Over the past five years, we’ve explored decision-making, market dynamics (both intentional and unexpected) and the role of data and analytics in driving business choices. In 2025, we’re back to a monthly posting schedule and the same core mission: to challenge how consumer research, human behavior and economics inform decision-making. Lessons can be learned from non-traditional places, such as customer service, social media algorithms, even casinos. What insights can we apply to agribusiness? Let’s keep exploring.

Acknowledgements: Thank you to Dr. Nicole Olynk Widmar, Dr. Valerie Kilders, Dr. Chad Fiechter, Austin B. Berenda, Anam Ali, Alyx Fisk, Dr.
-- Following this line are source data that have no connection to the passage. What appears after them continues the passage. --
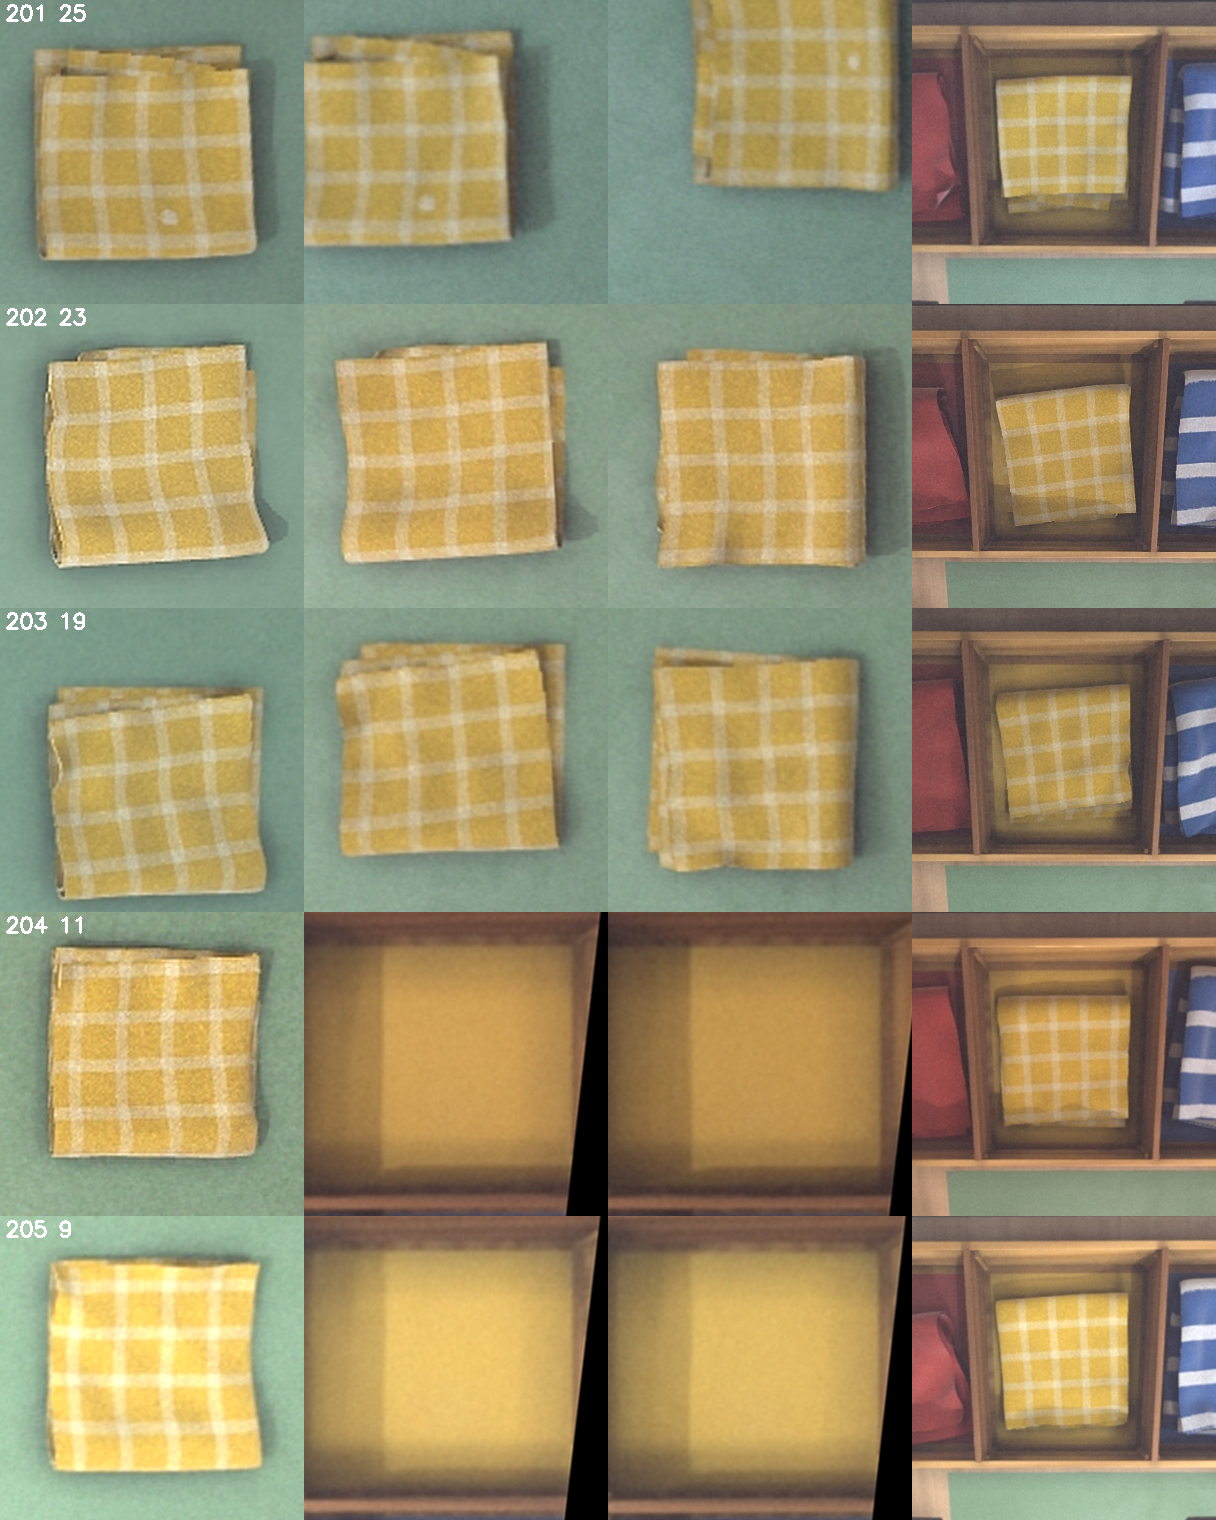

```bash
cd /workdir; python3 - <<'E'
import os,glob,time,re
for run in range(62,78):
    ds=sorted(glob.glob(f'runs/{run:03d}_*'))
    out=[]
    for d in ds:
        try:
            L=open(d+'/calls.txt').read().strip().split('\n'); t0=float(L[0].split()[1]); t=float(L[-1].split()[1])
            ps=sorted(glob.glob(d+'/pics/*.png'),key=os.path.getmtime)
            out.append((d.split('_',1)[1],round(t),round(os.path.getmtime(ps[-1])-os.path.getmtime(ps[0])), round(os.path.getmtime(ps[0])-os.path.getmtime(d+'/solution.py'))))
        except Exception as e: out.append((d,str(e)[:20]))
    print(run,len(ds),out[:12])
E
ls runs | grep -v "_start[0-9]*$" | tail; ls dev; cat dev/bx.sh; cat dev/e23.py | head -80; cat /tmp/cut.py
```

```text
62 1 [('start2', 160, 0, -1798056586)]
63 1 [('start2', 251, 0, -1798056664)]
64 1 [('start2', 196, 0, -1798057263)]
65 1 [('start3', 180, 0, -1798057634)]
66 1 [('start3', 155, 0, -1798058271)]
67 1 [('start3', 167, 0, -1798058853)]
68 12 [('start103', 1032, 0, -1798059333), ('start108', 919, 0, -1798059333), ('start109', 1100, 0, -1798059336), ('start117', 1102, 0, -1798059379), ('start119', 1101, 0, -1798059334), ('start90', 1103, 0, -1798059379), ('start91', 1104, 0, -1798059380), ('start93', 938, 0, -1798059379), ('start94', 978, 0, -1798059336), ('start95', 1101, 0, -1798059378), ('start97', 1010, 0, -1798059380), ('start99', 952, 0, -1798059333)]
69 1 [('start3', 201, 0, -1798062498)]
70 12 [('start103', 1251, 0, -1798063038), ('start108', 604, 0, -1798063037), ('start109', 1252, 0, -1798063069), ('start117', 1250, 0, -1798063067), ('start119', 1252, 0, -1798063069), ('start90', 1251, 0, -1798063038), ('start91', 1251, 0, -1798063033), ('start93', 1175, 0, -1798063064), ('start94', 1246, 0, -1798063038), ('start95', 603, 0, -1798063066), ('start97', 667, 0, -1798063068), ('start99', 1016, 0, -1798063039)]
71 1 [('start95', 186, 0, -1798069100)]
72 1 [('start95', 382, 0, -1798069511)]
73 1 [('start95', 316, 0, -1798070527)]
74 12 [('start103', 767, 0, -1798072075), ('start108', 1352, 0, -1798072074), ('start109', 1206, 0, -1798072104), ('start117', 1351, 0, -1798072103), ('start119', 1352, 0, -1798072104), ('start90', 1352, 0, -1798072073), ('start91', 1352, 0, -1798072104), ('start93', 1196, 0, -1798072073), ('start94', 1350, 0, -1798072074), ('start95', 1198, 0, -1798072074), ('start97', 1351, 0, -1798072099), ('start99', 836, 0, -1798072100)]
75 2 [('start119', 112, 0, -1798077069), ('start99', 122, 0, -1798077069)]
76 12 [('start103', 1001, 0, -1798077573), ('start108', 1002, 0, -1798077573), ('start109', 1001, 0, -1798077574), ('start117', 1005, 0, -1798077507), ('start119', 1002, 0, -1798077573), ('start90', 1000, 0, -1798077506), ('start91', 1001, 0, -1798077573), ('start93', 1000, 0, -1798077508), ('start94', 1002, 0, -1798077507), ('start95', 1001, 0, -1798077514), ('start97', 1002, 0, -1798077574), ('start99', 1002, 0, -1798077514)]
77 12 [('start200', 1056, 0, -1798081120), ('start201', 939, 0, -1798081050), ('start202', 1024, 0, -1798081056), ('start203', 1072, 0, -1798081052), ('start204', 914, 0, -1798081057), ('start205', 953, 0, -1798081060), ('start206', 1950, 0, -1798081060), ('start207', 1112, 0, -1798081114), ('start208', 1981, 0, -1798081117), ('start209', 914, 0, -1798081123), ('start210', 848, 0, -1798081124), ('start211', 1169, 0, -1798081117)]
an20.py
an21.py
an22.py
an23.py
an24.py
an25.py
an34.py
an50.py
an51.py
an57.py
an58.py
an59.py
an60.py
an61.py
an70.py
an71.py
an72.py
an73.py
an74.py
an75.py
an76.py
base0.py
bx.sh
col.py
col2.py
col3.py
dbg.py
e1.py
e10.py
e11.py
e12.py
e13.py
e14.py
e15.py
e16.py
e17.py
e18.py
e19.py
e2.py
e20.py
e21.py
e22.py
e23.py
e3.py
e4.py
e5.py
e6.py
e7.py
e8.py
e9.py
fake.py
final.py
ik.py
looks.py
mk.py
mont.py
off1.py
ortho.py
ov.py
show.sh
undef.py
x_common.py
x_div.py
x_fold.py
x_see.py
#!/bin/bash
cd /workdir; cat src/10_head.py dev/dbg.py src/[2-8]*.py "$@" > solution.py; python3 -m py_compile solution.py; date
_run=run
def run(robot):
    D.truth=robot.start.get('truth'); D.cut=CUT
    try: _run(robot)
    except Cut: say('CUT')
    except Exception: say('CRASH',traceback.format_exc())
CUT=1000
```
Zack Neuhofer, and Owen Zakrzewski for their help in data collection and/or conceptualization.

February might be the shortest month of the year, but it contains two notable dates which are culturally linked to indulgence (and potentially overindulgence) of alcoholic beverages: Superbowl Sunday and Valentine’s Day. These events are celebrated with festivities that often including (responsible) drinking. Furthermore, references of holidays and related celebrations are common in online and social media data.

The alcohol industry in the U.S. holds significant social and economic influence, with a long-standing presence in  advertising, holiday celebrations, and many Americans report drinking alcohol on a weekly basis (Gallup, 2024). Surveys of alcohol use in the U.S. since the 1970s have consistently found that roughly 60% of adults consume alcoholic beverages. However, breaking this down by age shows us that the rate of 18- to 34-year-olds drinking has fallen around 10% since the early 2000s (from 72% to 62%), while drinking among adults 55 and older has increased from 49% to 59% (Gallup, 2023).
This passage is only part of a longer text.